By Gaylen Duskey
realfang@citlink.net
This season has been a long hard season for the Calhoun High School
basketball team. One win and 10 losses is not good and harks back to the
days when Cecil Johnson coached the Red Devils to a perfect season - 0-21.
Friday night the Red Devils were coming off a huge win - 63-60 over a very
good Wahama team - and looked at the light at the end of the tunnel as the
light at the end of the tunnel. Unfortunately it was the train.
Gilmer County came into the game looking for its first win of the season. It
got it 58-36 as the Titans rained down three-point goals (eight in all) as
heavy as the warm January rain was falling outside the Calhoun High School
gymnasium.
But the night, despite a Gilmer County sweep as the Titan high school team
won the game and the reserve game and the Gilmer Middle School team swept
two from the Red Devils, had some moments that were heart-rending and some
moments of true class.
The heart-warming moment came in the reserve game when Calhoun's Travis
Godfrey nailed a three-point shot near the end of the Red Devils' 48-28
loss.
When the shot went in the place erupted with cheers - some standing - for
Godfrey.
Godfrey is probably the last man in the rotation for the Red Devils but that
he is playing at all is a testament to the great courage he has shown.
Godfrey you see is in the process of recovering from a long bout with
leukemia. In the small Calhoun community - and to a degree the Gilmer
community - Godfrey's battle has been well chronicled.
The shot, the basket, was an emotional release for a community that had
been rooting so hard for a courageous young man. The fans, probably more
than the athlete himself, were more touched by the score.
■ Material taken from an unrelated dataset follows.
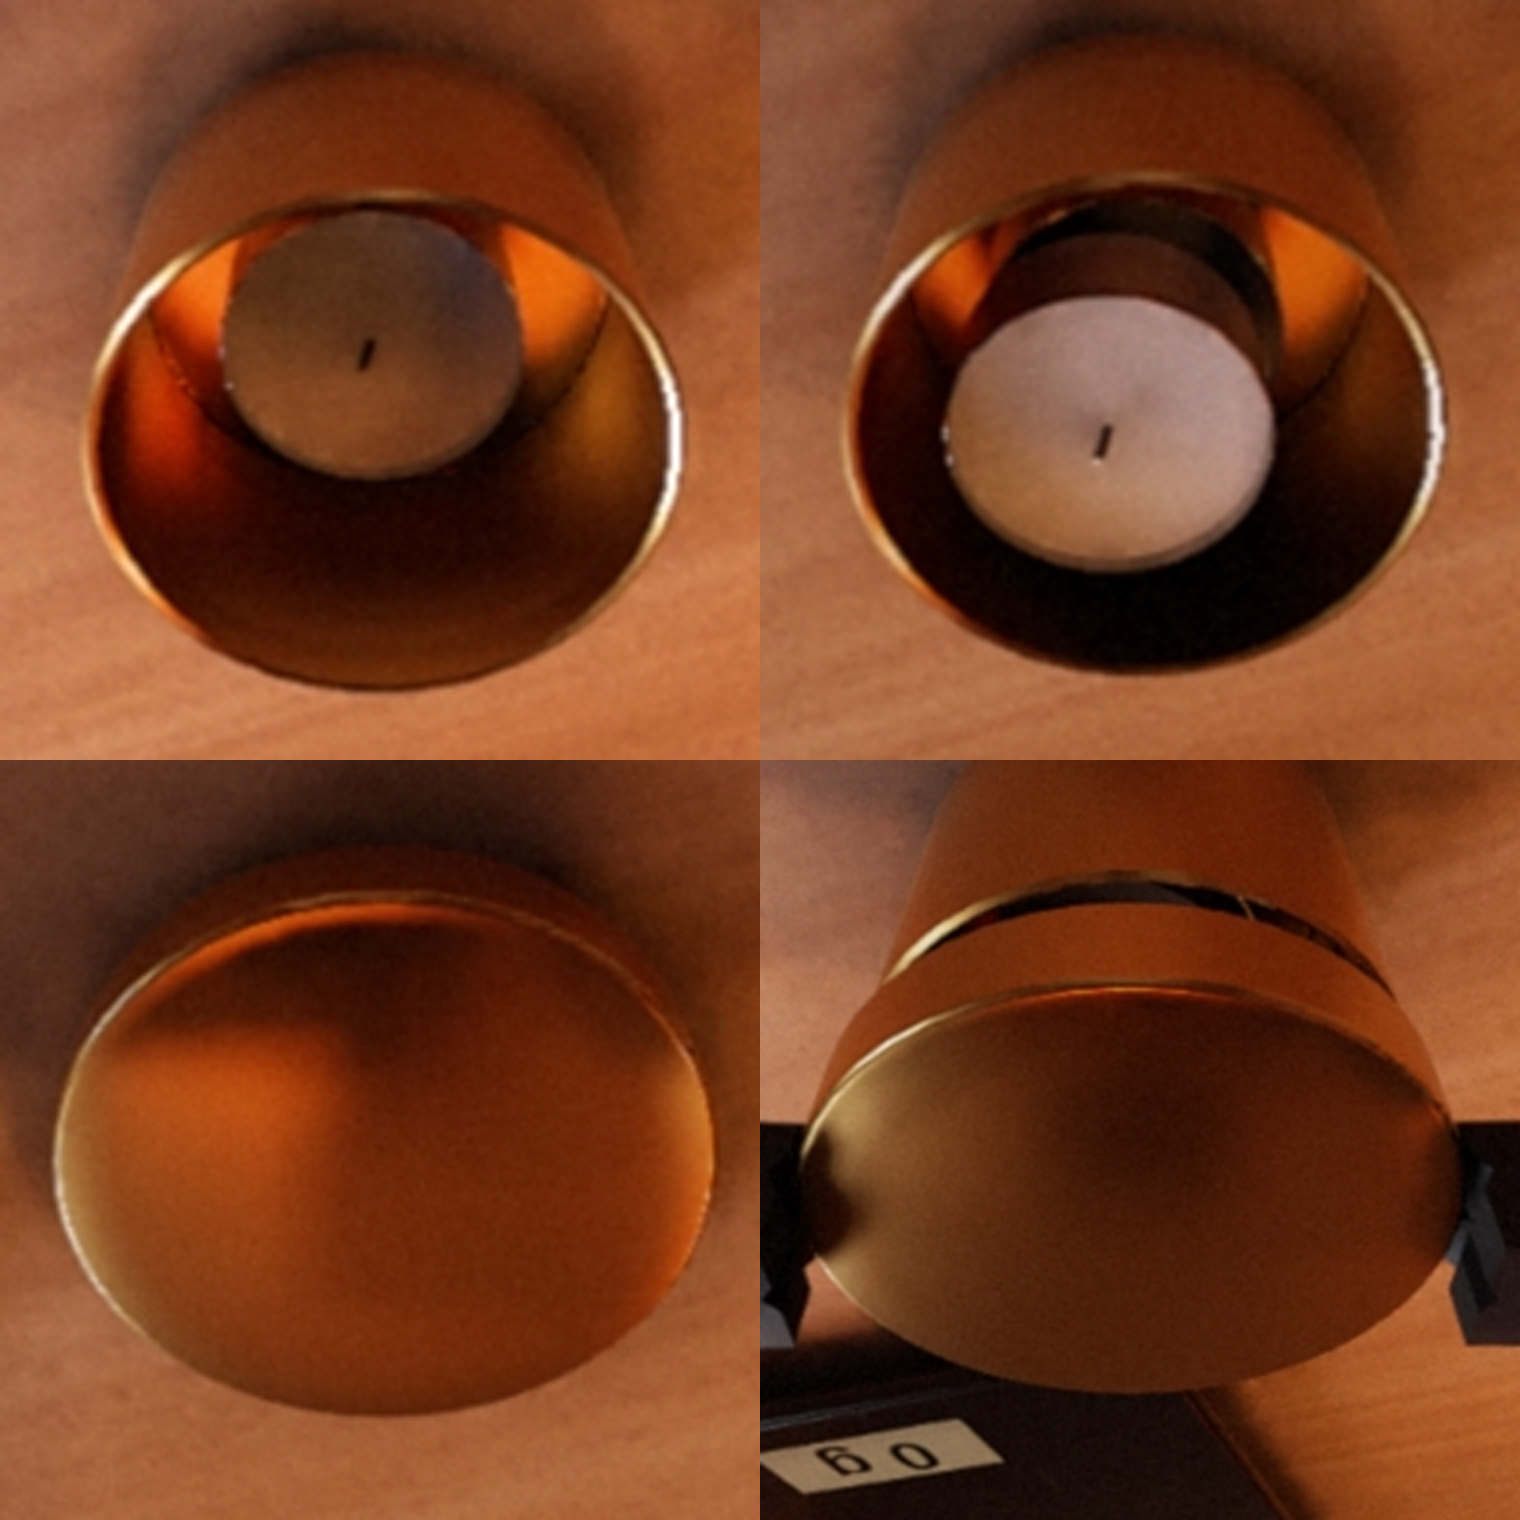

It was a balm in
what has been a long, long year for the basketball team.
The touch of class came from the other side of the court in the varsity
game.
Gilmer County, like Calhoun, has been struggling. The Titans were winless
and had they wanted to let it rip at the end of the game it would have been
understandable.
But that was not the case.
Instead Gilmer coach Steve Shuff decided to call off the dogs at about the
four minute mark of the fourth quarter sending his entire second unit to the
scorers' table to go into the game.
But the clock never stopped - no fouls, no turnovers - and the Titans scored
another basket.
When Calhoun missed a shot at the other end and Gilmer got the rebound Shuff
jumped off the bench calling for a time out. He took a time out just to get
his substitutes in the game. There was no sense in beating Calhoun any worse
than it was and he had the good graces to show mercy.
Sitting at the press table I got his attention and gave him thumbs up sign.
He said thanks.
He played it with class.
It was a night with two really bad basketball teams playing each other in
what turned out to be a one-sided game. But Travis Godfrey gave the
community a lift and Steve Shuff showed that mercy is not strained.